God Damn it! Give the devil his due. The agreement for your Trump phone clearly states that your deposit is no guarantee you will ever receive a Trump phone. Genius! Pure genius. They sucked in $59 million in deposits from Trump suckers everywhere. No storefronts or employees. No rent and not even any cell phones! “You are my mindless slaves! Go get your credit card and order right now! I command it!” Please allow four to six weeks for the letter explaining the extended delivery delay.
Without a doubt, the reflecting pool scandal is the luckiest thing to happen yet for the Trump misadministration. It’s perfect! As long as we’re fighting our war on the vandals, no one will notice the horrid performance of JD Vance. “I just flew in from Washington, and boy, are my arms tired! Hello? Is this thing on?” How bad could it be? Well, you know how in boxing matches the champion always comes in last and humiliates the challenger by making them wait? Like that, the Iranians kept JD waiting around twenty minutes. Just standing in the atrium and looking around the room waiting for the Iranians. A better man would have walked out at that insult. Unfortunately, we didn’t have one available.
JD says the Iranian oil sanctions are all gone! The White House is asking for an additional eighty billion dollars to cover funding the war. 300 billion dollars from the “Gulf-States.” Got it? Not us! The Gulf-States fund. Of course, we might still make a “small” private donation to the fund. Say? $100 billion? Donald Trump is the greatest thing ever to happen to Iran. It’s Trump Christmas! Sanctions lifted! Assets unfrozen! Billions in new gratuities flowing in. And without that reflecting pool scandal to fall back on, the American people might notice the public humiliation of the United States by Iran.

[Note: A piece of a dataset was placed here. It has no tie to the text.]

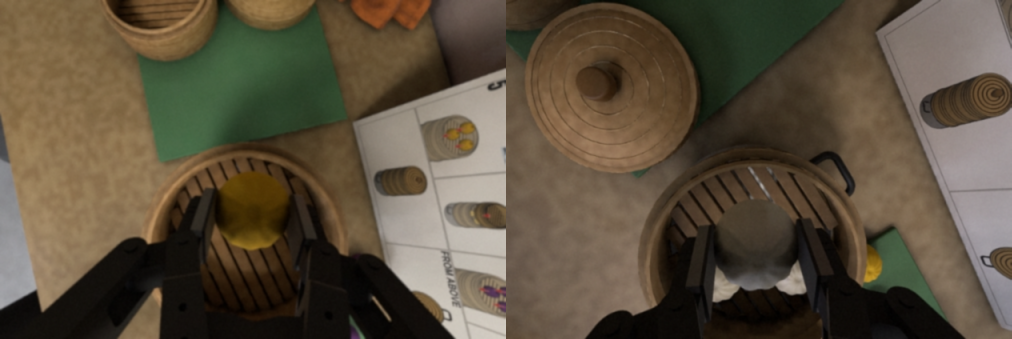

“We know that they are lying, they know that they are lying, they even know that we know they are lying, we also know that they know we know they are lying too, they of course know that we certainly know they know we know they are lying too as well, but they are still lying. In our country, the lie has become not just a moral category, but the pillar industry of this country.”